Researchers track Android users by collecting accelerator readings
A group of researchers from Nanjing University, China, have demonstrated that Android users’ movements can be tracked by simply analyzing the data provided by the devices’ accelerometers and orientation sensors. And unlike GPS data, these readings are easily harvested by potentially malicious apps, as they can access it without requiring specific permissions.
They tested the tracking accuracy by deploying a simple application that records accelerator data on the smartphones of eight volunteers. Those volunteers carried the phones while using a specific Nanjing metro line over a determined time period.
The collected data, correlated with the location data of the metro stations, resulted in a 92 percent accuracy in discovering volunteers’ movements if they rode the metro for 6 stations.
“We believe this finding is especially threatening for three reasons,” the researchers explained.
“First, current mobile platforms such as Android allow applications to access accelerometer without requiring any special privileges or explicit user consent, which means it is extremely easy for attackers to create stealthy malware to eavesdrop on the accelerometer. Second, metro is the preferred transportation mean for most people in major cities. This means a malware based on this finding can affect a huge population,” they noted.
“Last and the most importantly, metro-riding traces can be used to further infer a lot of other private information. For example, if an attacker can trace a smartphone user for a few days, he may be able to infer the user’s daily schedule and living/working areas and thus seriously threaten her physical safety.”
For this experiment, they chose to use the data corresponding to the volunteers’ use of the metro because “metro trains run on tracks, making their motion patterns distinguishable from cars or buses running on ordinary roads,” and because the distances between neighbouring metro stations are rarely exactly the same, so the “motion patterns of the train within different intervals are distinguishable as well.”

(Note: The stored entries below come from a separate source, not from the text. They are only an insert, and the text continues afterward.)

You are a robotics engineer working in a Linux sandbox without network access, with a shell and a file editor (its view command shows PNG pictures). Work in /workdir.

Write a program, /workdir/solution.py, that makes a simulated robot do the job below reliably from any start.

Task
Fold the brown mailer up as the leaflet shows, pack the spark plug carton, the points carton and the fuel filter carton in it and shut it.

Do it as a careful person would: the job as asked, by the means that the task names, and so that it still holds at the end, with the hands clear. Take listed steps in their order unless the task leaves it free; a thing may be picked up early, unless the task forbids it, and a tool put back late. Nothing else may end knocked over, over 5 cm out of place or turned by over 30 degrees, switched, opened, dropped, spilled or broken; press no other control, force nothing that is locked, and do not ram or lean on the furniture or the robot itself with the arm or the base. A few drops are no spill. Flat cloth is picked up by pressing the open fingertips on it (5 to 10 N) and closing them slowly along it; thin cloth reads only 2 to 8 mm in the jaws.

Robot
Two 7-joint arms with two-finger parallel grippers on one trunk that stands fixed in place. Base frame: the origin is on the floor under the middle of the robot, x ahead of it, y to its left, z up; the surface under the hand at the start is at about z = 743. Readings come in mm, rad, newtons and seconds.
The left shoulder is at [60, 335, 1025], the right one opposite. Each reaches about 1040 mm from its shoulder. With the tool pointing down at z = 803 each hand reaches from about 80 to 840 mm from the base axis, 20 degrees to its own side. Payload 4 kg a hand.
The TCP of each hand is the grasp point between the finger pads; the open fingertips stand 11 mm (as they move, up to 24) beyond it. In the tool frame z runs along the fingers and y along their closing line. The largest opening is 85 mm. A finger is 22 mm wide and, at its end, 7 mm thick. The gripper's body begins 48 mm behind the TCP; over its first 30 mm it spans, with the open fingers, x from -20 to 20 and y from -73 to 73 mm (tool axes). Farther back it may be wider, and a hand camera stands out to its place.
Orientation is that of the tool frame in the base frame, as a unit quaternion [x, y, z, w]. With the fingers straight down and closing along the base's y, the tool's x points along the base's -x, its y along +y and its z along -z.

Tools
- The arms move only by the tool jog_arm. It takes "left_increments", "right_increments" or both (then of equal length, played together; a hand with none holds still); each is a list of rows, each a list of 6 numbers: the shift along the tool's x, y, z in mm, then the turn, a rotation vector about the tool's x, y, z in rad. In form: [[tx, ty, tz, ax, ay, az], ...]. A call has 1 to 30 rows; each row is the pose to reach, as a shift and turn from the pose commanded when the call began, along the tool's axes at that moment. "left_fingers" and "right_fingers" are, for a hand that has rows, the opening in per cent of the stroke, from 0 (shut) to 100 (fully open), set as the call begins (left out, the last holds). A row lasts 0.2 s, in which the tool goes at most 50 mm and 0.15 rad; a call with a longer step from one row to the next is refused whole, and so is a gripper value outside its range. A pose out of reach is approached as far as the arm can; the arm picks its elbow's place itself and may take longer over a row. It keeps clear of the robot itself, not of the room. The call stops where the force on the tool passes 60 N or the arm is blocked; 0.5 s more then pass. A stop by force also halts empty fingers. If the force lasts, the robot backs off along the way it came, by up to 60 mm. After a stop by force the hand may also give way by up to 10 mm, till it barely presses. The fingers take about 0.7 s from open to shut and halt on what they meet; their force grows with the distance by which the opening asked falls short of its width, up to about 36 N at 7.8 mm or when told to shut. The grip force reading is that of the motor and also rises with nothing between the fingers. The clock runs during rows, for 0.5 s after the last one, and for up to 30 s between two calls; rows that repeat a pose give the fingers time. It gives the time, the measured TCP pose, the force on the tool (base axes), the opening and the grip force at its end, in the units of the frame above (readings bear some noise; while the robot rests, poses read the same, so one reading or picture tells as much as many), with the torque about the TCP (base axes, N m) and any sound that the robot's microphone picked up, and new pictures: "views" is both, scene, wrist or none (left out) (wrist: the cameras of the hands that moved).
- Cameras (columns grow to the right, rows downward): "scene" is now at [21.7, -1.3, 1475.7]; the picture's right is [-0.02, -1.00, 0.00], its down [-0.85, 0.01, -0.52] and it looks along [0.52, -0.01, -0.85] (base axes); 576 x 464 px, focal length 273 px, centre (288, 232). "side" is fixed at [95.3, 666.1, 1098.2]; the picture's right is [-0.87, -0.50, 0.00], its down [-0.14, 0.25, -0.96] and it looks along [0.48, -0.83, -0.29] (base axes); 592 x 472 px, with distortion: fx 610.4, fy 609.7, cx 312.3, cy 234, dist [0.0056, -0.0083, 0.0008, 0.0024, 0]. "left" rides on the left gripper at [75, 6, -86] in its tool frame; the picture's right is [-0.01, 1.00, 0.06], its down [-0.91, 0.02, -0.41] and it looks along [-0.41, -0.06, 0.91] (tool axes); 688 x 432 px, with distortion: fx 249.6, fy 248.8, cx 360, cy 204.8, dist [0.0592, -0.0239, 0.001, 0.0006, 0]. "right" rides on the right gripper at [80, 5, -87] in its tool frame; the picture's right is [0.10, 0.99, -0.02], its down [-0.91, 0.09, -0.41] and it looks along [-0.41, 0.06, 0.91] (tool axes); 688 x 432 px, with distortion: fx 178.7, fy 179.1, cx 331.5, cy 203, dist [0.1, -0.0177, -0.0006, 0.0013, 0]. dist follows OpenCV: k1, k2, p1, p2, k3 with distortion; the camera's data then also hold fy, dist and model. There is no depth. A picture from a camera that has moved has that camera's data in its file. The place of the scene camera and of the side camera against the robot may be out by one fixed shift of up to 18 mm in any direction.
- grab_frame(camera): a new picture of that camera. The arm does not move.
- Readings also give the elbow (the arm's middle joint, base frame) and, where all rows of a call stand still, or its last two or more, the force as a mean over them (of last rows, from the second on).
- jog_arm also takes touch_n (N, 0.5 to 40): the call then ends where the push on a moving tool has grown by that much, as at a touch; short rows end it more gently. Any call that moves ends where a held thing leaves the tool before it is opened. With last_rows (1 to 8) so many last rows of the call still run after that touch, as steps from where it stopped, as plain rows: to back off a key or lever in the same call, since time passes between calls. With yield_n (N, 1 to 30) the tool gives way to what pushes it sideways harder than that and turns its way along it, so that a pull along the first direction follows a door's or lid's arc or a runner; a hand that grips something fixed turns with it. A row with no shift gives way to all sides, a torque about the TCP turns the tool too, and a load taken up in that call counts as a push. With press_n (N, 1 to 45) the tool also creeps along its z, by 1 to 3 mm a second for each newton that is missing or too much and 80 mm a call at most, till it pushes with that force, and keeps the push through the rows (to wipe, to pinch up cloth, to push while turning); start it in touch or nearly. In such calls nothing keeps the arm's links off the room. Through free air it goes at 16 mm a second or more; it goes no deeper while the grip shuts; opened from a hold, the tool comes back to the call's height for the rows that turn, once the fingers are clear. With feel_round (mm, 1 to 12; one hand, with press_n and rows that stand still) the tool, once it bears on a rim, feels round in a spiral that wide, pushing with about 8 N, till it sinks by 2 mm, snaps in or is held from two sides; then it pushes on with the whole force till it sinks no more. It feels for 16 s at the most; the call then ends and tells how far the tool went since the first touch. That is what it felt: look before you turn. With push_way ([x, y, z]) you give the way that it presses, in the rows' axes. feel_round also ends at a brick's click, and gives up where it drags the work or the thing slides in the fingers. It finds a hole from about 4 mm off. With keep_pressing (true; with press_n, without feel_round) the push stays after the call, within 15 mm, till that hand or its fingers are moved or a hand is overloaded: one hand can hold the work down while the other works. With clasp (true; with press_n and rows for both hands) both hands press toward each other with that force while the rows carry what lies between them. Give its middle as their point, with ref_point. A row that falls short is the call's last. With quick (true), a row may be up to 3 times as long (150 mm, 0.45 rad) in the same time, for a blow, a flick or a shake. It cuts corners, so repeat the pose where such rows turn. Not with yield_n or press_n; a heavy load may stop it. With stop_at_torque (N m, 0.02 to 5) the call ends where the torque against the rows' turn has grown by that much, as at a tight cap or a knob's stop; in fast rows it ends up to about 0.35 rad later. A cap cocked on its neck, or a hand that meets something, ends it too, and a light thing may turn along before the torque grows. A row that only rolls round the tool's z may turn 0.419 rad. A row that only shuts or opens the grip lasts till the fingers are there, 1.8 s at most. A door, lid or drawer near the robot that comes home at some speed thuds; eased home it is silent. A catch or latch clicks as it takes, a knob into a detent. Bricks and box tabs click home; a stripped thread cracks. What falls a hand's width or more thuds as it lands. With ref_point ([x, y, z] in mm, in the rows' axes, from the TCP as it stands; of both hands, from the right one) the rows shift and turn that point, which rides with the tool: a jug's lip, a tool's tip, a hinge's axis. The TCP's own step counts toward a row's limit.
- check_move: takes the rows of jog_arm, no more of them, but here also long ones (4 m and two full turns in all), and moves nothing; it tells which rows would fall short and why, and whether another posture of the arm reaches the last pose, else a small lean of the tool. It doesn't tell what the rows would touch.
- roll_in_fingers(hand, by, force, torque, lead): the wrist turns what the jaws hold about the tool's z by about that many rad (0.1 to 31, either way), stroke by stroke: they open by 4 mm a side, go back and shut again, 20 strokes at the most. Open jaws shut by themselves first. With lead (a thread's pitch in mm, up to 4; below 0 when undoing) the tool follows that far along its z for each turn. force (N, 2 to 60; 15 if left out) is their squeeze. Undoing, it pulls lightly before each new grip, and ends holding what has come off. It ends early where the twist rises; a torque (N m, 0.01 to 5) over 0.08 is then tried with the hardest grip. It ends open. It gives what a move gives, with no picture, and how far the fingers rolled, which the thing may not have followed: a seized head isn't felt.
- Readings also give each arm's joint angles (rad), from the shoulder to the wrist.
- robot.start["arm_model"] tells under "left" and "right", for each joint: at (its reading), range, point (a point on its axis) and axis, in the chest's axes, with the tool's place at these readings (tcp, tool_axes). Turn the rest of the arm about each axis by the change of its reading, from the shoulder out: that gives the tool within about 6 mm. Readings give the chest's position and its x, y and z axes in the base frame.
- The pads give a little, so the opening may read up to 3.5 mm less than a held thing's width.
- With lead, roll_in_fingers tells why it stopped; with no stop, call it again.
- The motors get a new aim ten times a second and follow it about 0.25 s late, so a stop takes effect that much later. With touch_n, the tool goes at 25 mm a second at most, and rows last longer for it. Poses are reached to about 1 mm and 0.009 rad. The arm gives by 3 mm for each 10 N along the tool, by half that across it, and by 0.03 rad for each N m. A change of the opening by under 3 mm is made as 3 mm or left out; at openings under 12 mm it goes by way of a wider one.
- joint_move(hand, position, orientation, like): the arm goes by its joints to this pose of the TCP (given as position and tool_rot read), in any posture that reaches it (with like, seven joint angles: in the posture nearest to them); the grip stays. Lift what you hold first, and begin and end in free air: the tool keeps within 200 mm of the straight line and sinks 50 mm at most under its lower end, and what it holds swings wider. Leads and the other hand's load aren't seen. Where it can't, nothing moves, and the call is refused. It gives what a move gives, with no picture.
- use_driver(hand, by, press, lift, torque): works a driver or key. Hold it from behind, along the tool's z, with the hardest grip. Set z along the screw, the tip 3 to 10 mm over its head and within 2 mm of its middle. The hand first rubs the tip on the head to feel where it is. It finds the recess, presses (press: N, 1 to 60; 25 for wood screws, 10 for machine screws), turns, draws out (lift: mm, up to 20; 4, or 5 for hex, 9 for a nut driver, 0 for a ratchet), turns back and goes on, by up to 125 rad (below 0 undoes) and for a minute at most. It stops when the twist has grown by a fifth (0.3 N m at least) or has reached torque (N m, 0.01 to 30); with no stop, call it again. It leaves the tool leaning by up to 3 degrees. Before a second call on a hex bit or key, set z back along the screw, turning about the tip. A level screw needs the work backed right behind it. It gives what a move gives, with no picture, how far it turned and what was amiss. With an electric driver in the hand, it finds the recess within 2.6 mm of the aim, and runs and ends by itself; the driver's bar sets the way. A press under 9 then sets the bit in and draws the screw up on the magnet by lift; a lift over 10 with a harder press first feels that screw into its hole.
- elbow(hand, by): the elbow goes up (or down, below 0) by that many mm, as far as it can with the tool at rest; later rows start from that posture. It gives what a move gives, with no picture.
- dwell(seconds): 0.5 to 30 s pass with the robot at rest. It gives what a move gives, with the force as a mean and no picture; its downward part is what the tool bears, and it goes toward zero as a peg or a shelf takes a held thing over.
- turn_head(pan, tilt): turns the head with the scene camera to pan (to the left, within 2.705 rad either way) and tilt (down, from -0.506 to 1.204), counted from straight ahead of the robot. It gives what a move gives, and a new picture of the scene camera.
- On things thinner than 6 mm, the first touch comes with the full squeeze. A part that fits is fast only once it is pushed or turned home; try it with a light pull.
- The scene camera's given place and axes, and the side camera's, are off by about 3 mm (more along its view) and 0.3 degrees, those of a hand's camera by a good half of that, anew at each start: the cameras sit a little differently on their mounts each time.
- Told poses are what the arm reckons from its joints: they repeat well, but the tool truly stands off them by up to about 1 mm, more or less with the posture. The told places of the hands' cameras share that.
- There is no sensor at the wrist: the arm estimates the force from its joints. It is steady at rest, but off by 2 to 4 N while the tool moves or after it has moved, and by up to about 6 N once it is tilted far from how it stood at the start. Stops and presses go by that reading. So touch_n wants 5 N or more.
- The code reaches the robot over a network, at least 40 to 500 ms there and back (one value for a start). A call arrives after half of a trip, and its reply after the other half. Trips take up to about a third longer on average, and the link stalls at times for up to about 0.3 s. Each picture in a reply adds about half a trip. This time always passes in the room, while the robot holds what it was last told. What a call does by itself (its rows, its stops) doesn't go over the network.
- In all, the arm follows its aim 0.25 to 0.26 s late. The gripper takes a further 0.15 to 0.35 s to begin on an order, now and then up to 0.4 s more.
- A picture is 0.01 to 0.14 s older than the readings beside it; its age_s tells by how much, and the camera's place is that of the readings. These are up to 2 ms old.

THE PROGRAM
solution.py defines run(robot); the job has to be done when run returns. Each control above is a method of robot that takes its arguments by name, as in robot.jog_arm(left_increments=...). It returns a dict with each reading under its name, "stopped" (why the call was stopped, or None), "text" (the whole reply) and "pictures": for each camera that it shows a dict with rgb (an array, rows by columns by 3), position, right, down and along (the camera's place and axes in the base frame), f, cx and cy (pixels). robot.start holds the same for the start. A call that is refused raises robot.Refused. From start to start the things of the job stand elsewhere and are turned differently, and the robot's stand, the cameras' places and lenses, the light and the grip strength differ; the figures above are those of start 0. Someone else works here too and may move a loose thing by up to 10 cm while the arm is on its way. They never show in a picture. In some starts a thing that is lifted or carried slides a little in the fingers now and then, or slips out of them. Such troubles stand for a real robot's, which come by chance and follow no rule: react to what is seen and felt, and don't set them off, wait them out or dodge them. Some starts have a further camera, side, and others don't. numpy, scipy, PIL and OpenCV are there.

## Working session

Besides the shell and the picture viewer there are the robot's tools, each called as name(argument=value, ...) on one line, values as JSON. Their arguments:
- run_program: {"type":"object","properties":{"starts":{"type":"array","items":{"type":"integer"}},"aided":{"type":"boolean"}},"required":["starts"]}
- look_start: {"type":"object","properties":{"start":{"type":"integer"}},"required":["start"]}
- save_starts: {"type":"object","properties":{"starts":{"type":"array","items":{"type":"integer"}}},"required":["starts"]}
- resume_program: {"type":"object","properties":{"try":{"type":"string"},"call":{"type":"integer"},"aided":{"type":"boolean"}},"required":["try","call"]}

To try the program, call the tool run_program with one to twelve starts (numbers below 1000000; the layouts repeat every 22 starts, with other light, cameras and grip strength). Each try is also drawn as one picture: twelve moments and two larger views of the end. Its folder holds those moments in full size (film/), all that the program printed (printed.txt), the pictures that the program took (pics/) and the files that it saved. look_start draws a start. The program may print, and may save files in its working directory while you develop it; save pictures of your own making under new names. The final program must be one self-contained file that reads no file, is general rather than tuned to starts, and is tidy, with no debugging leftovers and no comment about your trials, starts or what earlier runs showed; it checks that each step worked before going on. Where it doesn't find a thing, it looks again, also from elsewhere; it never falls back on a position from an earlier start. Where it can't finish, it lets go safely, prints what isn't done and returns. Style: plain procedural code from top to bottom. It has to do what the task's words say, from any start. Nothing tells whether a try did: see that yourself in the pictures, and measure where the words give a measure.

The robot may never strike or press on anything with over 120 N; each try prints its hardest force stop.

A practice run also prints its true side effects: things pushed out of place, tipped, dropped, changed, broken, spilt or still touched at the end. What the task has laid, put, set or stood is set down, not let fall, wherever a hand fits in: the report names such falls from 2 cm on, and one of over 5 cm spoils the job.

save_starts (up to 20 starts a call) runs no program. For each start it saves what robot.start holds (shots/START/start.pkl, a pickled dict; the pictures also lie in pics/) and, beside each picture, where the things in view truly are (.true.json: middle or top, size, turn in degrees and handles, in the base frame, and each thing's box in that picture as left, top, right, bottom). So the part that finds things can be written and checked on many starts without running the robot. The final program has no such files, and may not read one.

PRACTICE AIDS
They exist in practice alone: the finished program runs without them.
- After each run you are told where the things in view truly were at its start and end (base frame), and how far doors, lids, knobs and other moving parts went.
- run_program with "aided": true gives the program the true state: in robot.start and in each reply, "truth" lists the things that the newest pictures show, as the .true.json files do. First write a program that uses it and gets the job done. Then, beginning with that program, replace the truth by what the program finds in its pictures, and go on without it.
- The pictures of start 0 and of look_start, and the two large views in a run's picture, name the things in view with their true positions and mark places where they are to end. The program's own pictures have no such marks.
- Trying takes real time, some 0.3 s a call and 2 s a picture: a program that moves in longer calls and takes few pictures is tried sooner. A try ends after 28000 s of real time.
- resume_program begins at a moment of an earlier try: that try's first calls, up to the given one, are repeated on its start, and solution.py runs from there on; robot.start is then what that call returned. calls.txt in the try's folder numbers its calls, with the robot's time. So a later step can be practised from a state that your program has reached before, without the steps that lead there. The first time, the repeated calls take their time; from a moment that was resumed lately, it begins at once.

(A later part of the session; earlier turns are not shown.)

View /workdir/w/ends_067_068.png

Delivering a malicious app that will collect this data and send it to a remote server should be extremely easy. Potential targets can be tricked into installing it via a social engineering attack.
Also, it’s unlikely that an app like that would be spotted as malicious and booted from online app stores. As said before, it does not need special permission to access the accelerometer’s and orientation sensors’ readings, and getting permission from users to access the Internet (to send the data) is almost a given, as almost every application applies for this permission and most users grant it without a second thought.